Dielectric relaxation and optical modulation in PVC/TPU-BaSnO3/Sn2O3 nanocomposites for enhanced energy storage and optoelectronic performance

Abstract

This work involves the fabrication and comprehensive characterization of flexible polyvinyl chloride (PVC)/thermoplastic polyurethane (TPU)/BaSnO₃/Sn₂O₃ (BSO/SO) nanocomposites, with a focus on optimizing their structural, dielectric relaxation, and optical properties for energy storage and optoelectronic applications, and they were synthesized by co-precipitation and drop-casting procedures. The distinctive systems were examined using XRD, FTIR, HRTEM, and FESEM techniques, including the structural integrity of blends and nanocomposites. A BaSnO₃/Sn₂O₃ (BSO/SO) nanocomposite has been effectively integrated into the PVC/TPU blend, as demonstrated by microstructural characterization using XRD, EDX, and ATR-FTIR tools.

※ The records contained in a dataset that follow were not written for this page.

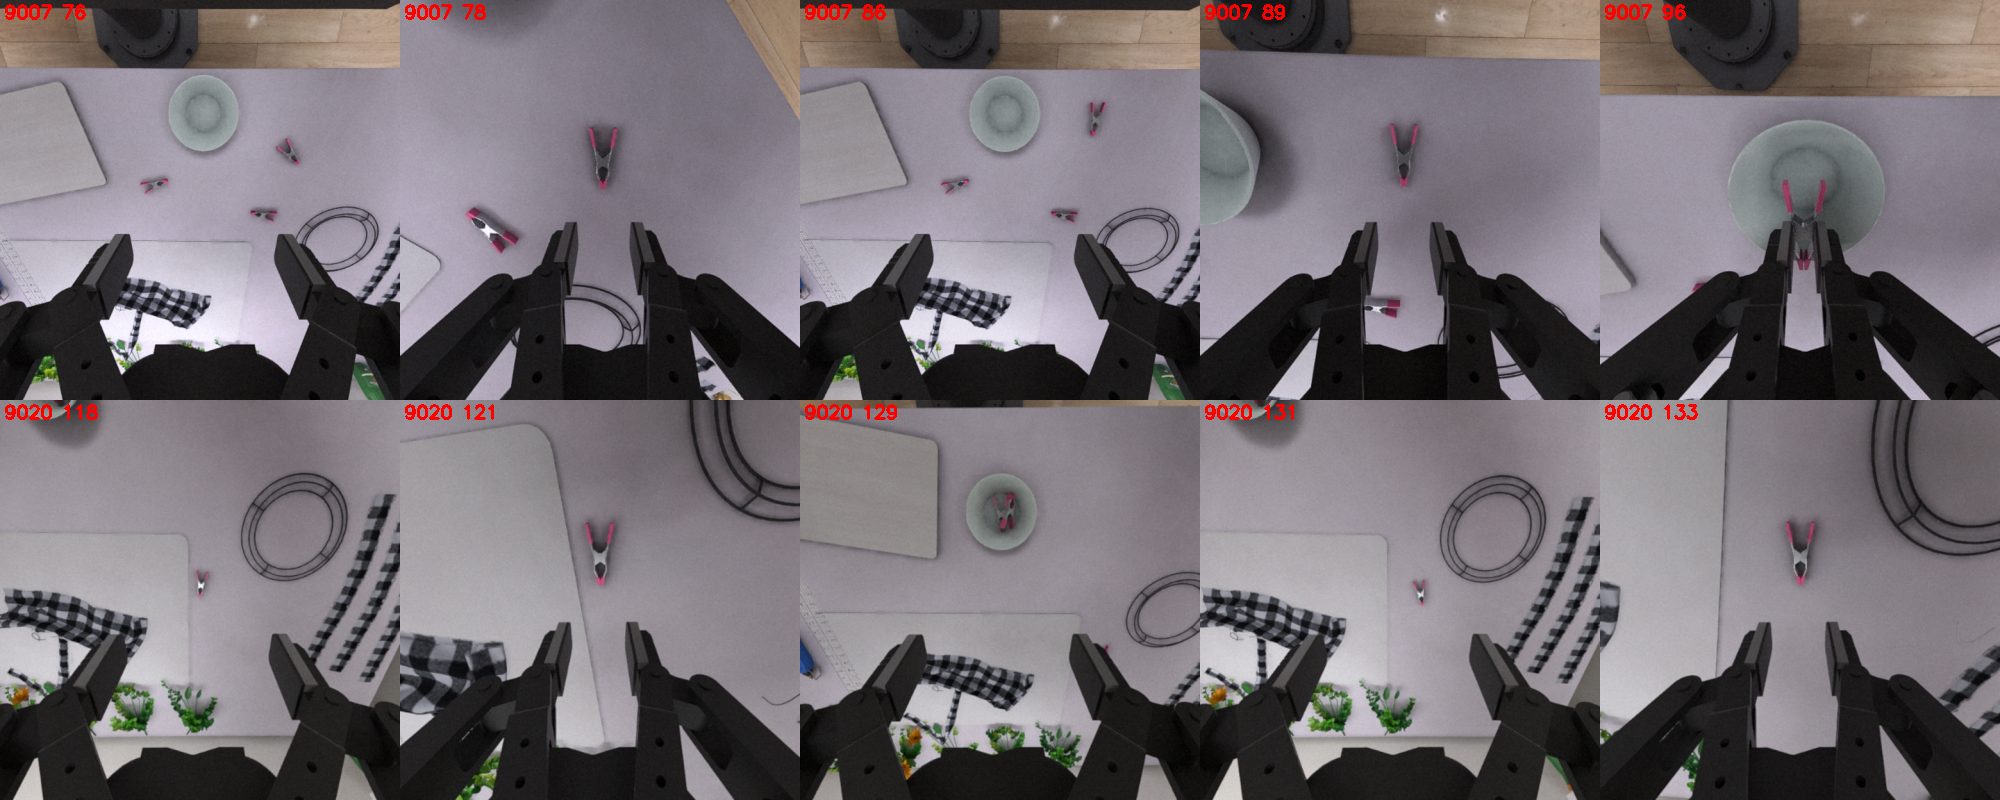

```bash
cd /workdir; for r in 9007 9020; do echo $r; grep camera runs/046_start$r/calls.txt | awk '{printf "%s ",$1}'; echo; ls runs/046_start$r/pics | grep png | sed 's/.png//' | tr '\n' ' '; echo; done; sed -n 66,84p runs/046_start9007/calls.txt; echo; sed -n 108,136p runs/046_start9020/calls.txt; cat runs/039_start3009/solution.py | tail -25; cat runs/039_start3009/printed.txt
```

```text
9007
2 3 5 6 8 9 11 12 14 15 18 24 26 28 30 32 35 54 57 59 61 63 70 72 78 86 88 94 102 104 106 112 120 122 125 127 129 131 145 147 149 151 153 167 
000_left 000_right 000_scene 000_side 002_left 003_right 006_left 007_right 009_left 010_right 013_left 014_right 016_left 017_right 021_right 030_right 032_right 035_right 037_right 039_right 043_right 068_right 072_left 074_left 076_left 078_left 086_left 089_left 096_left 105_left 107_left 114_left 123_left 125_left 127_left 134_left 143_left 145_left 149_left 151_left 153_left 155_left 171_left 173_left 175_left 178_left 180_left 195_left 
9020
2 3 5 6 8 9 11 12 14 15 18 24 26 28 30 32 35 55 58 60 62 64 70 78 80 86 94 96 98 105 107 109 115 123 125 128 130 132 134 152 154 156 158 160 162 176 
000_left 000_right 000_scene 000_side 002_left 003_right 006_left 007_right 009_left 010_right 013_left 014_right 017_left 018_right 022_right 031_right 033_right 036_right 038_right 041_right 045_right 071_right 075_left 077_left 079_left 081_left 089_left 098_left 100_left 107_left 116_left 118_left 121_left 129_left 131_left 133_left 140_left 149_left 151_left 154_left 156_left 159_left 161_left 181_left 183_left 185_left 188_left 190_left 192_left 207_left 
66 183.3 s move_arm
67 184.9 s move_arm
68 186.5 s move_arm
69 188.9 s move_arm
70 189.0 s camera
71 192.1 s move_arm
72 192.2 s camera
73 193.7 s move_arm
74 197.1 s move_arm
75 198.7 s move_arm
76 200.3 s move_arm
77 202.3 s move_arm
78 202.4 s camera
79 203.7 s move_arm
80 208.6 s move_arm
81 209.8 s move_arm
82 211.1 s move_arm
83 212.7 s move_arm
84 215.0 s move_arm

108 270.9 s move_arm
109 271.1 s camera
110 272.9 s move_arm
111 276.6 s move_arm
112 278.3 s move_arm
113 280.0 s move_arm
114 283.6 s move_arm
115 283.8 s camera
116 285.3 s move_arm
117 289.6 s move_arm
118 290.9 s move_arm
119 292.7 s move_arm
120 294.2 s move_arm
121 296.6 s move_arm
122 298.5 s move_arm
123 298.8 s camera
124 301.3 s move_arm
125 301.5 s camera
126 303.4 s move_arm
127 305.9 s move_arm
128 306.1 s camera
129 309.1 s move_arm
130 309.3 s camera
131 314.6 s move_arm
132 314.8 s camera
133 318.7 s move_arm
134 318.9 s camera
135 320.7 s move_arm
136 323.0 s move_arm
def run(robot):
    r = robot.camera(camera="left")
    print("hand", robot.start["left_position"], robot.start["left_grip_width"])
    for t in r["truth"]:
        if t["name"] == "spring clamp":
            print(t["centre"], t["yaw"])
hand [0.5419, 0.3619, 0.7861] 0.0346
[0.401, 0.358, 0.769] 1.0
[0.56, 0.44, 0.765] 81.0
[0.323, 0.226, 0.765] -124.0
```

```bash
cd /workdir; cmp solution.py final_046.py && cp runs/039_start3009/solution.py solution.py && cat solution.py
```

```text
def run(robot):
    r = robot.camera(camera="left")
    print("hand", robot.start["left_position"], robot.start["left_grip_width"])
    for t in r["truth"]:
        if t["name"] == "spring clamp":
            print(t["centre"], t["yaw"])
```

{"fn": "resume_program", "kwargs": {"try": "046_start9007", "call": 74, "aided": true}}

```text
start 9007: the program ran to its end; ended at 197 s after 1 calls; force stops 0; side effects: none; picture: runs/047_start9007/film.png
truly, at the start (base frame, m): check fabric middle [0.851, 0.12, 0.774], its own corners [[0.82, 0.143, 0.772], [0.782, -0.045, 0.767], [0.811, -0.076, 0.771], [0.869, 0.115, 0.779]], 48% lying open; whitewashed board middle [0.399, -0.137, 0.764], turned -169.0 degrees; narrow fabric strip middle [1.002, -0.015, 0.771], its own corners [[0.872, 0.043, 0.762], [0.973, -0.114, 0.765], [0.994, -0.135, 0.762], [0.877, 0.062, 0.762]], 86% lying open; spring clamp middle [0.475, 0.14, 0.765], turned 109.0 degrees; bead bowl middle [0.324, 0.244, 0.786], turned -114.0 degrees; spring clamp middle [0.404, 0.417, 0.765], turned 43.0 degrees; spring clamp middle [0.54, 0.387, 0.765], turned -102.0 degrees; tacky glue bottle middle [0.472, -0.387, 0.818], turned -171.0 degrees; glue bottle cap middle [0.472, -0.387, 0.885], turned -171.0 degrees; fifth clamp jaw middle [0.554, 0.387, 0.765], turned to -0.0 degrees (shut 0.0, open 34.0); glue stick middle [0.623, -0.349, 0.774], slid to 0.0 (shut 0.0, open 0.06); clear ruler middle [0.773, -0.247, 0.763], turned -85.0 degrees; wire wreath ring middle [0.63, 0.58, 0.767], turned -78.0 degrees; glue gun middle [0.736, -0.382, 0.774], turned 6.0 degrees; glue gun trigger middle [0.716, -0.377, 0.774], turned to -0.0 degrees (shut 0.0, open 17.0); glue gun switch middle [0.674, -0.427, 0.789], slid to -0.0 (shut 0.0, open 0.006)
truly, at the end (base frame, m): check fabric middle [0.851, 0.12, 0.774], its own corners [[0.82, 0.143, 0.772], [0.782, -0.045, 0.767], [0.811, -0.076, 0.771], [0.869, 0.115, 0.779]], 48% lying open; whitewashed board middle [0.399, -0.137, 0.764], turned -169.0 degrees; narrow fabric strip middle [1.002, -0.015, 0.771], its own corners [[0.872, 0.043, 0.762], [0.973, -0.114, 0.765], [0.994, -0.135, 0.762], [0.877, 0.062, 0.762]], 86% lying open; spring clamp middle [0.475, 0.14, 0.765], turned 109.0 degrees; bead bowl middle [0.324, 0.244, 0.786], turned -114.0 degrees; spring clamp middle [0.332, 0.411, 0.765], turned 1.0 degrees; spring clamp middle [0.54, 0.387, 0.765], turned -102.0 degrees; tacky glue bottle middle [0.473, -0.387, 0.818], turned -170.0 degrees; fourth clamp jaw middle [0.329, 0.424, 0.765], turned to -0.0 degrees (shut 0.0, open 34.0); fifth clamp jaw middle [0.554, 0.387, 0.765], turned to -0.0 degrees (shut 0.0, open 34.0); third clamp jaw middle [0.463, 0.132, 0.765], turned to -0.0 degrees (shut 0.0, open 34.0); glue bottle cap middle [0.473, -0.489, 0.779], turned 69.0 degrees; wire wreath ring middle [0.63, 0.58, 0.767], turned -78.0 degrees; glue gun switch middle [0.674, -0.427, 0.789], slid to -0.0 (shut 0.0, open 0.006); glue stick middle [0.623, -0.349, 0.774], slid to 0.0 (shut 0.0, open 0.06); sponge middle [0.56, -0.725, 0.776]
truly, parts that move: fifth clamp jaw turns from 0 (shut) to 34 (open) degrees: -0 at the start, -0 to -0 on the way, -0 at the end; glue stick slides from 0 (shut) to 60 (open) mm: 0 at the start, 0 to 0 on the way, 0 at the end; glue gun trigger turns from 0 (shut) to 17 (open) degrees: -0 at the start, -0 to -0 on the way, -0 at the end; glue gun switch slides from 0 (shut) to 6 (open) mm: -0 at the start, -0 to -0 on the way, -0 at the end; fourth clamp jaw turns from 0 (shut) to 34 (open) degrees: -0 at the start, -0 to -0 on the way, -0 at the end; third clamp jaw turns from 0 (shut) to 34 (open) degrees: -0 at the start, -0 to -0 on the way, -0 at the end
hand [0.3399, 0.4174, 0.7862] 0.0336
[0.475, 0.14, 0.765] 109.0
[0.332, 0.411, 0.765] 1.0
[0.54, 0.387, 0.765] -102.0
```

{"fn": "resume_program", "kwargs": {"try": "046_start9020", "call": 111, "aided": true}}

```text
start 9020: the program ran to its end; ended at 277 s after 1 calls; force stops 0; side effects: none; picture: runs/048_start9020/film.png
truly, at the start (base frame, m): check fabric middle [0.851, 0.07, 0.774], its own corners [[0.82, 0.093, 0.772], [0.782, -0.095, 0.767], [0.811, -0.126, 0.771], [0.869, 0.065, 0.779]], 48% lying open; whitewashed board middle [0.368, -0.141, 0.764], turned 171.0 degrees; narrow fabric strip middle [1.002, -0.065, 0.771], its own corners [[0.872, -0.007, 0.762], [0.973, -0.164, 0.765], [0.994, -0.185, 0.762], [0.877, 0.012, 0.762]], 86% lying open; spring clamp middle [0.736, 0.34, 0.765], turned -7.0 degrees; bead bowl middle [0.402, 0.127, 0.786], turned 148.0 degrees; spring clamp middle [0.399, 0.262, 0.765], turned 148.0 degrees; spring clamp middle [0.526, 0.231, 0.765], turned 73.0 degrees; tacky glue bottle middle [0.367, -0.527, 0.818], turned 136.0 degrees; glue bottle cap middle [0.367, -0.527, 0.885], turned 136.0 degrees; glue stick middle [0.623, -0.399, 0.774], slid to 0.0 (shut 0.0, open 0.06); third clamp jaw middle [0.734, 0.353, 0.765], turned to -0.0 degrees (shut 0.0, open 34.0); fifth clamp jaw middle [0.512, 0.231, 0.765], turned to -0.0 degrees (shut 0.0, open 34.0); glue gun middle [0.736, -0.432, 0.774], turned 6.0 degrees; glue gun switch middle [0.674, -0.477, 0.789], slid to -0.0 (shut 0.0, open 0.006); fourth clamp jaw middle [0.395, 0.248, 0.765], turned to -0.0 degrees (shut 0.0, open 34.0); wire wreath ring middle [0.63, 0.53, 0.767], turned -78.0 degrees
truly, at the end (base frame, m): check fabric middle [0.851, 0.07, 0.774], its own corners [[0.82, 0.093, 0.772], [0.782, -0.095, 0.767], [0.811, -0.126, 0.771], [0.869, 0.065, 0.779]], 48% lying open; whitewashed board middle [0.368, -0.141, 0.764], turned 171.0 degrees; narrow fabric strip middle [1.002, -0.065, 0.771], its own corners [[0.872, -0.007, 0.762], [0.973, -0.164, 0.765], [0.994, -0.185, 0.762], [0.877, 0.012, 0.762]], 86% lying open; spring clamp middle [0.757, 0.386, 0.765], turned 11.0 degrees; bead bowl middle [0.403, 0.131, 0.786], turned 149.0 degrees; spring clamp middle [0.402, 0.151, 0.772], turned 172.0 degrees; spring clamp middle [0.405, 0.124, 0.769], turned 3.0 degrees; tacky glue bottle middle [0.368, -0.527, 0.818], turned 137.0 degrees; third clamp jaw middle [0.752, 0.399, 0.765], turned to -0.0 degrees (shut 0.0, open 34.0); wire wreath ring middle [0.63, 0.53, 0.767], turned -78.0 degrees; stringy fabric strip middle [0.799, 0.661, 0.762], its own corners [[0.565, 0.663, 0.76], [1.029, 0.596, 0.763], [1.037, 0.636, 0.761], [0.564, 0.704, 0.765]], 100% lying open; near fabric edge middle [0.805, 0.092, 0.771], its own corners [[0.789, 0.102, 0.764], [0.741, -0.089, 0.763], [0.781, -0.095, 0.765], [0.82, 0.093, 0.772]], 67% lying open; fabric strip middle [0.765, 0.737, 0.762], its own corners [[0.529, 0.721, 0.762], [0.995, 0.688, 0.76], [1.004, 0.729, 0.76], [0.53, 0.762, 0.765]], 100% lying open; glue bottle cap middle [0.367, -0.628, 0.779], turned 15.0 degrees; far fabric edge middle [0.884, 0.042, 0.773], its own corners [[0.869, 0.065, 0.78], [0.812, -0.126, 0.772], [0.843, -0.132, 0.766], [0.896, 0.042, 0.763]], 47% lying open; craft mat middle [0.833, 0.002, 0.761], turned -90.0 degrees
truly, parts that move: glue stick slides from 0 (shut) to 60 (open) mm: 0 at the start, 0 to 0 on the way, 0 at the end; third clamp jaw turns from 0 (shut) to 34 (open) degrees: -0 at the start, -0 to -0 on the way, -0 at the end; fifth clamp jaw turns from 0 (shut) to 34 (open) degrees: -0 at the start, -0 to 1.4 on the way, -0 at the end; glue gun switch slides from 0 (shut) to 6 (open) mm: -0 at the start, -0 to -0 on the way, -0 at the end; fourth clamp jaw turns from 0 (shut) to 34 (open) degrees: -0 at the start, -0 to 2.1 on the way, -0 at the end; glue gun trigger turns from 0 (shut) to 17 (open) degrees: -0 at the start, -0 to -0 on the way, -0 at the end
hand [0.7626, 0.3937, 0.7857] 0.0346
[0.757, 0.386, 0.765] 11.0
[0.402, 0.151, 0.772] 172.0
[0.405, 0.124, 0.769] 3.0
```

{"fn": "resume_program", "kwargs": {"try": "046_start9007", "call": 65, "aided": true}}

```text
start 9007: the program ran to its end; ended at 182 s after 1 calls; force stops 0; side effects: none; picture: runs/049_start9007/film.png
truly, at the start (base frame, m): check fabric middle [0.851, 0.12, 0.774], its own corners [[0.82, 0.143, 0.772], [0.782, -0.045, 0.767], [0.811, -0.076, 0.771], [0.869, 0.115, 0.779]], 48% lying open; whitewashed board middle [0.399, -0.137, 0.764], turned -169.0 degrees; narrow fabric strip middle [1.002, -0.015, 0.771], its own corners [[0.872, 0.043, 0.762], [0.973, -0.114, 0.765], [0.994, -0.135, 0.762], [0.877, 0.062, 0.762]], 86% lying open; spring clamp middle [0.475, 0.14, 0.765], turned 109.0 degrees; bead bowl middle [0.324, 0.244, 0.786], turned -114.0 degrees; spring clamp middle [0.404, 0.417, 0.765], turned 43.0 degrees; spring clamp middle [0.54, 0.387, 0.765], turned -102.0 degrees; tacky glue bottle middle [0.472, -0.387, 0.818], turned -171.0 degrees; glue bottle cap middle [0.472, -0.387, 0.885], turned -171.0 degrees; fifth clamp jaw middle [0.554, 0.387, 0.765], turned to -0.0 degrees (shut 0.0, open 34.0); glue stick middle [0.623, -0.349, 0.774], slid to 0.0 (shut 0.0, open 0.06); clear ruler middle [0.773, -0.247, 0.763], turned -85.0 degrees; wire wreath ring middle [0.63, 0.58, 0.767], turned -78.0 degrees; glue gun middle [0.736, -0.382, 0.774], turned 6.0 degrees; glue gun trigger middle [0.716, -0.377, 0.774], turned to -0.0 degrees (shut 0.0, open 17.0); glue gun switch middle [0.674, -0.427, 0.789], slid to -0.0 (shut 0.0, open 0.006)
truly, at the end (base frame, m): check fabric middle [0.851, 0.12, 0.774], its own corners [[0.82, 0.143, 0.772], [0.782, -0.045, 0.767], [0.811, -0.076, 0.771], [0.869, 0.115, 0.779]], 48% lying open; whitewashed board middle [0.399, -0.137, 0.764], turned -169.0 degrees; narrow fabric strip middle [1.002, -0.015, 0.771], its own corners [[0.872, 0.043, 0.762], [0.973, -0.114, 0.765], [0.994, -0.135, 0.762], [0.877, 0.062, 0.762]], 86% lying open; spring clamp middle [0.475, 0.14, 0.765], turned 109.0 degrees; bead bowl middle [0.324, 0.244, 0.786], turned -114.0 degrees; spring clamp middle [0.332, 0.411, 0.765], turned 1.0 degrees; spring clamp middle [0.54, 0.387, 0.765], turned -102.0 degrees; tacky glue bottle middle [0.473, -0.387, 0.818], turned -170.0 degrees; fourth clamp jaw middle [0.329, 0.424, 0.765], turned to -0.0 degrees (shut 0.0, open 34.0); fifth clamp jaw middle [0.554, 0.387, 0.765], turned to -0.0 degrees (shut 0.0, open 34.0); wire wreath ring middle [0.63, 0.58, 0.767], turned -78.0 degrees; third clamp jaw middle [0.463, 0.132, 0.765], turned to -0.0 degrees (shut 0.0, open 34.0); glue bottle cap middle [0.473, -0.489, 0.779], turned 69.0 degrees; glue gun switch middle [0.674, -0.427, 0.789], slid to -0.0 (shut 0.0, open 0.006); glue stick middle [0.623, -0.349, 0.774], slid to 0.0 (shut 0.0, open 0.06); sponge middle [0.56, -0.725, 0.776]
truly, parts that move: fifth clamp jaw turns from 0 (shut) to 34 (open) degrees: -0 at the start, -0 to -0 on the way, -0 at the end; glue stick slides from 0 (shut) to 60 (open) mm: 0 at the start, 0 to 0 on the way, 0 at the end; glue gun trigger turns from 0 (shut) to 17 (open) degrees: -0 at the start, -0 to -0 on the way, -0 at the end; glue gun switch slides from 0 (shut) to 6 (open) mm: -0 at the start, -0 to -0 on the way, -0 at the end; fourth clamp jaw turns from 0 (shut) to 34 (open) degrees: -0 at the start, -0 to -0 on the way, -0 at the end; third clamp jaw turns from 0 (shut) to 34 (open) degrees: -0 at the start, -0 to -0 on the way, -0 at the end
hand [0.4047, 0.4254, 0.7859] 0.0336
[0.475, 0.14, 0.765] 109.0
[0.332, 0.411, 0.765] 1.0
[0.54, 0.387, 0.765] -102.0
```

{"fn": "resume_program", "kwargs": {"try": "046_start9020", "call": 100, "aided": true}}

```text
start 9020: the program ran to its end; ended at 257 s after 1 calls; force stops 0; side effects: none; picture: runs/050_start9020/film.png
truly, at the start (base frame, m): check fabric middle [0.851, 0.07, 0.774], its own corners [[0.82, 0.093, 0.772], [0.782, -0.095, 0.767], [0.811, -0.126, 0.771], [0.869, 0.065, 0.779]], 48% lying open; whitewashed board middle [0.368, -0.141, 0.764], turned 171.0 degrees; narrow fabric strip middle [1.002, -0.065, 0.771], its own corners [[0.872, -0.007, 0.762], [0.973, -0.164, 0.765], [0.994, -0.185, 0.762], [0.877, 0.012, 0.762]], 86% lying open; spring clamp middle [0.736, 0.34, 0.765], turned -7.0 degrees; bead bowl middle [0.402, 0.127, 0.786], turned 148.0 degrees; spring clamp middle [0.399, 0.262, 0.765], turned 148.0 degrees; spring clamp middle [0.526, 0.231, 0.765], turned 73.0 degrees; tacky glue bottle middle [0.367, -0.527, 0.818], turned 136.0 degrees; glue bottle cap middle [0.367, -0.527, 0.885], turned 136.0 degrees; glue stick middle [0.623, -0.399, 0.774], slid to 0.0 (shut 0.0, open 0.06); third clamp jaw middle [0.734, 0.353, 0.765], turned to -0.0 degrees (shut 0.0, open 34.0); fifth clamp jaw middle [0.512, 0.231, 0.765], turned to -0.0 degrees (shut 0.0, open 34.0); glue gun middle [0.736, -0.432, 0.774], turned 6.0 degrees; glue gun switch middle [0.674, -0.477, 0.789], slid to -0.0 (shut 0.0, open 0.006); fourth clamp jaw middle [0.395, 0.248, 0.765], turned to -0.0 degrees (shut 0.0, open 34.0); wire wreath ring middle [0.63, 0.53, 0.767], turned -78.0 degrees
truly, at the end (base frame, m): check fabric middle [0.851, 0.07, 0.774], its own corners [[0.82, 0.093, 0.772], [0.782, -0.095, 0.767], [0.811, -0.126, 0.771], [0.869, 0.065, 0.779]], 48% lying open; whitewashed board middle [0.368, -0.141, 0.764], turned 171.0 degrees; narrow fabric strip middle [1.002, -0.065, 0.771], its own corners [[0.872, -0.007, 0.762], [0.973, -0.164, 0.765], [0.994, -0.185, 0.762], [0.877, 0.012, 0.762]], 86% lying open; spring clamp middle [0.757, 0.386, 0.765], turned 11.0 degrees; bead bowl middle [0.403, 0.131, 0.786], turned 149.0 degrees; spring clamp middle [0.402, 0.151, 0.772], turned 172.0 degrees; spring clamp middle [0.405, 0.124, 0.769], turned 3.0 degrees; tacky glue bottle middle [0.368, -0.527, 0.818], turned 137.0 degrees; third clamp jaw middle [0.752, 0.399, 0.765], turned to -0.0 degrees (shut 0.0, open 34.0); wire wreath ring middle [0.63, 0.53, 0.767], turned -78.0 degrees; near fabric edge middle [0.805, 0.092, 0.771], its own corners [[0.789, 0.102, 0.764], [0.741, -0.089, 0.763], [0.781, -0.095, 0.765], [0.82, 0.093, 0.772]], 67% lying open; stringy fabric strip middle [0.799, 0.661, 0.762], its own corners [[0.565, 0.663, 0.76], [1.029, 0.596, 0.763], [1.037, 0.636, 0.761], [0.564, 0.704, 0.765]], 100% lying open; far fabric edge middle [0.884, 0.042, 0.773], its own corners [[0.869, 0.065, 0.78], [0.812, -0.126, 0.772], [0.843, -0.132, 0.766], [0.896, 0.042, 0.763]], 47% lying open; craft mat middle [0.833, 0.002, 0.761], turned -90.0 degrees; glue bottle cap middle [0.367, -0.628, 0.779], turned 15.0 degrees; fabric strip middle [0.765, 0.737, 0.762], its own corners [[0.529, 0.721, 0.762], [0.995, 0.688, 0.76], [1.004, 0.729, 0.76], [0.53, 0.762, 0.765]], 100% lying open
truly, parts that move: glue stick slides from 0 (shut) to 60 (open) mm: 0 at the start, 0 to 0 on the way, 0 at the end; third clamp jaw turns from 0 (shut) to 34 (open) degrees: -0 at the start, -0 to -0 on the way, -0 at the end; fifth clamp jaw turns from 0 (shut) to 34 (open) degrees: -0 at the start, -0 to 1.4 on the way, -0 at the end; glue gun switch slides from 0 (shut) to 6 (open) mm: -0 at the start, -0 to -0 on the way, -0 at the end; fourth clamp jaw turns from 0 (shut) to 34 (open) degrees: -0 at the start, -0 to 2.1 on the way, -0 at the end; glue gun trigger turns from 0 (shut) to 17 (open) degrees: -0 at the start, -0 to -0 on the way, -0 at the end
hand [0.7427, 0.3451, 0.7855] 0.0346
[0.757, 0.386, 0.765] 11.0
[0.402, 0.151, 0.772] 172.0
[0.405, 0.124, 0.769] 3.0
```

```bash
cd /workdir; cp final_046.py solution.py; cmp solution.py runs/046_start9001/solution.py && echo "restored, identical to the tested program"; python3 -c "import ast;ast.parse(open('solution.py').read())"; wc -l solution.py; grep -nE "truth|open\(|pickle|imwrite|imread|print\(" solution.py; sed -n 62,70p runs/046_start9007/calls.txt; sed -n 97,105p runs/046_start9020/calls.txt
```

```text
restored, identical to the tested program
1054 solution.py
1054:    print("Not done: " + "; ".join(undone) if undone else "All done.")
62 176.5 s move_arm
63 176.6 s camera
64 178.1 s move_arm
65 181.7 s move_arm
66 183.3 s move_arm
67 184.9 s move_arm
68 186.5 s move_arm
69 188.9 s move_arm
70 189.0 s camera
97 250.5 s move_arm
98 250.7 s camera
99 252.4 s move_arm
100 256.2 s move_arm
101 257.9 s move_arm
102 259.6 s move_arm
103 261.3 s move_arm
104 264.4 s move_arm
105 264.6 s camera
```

Supplementation with nanoparticles elevated the crystallinity, improved interfacial contact, and optimized the filler distribution. The incorporation of BSO-SO nanofiller notably modifies the dielectric relaxation characteristics of PVC/TPU blends via mechanisms that include interfacial polarization, limited polymer mobility, and improved charge carrier dynamics, demonstrating a dielectric constant of 120, a twelvefold increase at higher concentrations of nanofiller at low frequencies. The amount of nanofiller in the PVC/TPU-BSO-SO composites greatly influences how they transmit and reflect light, improving their clarity, ability to block UV rays, and flexibility in terms of the optical properties. Pronounced reductions of the direct and indirect optical band gaps are seen. The changes in band gaps might be due to more disorder, changes in crystal structure, and the possible clumping of nanoparticles. The resulting nanocomposites combine flexibility with tunable dielectric and optical properties, positioning them as strong candidates for use in flexible energy storage, UV blocking, and optoelectronic applications.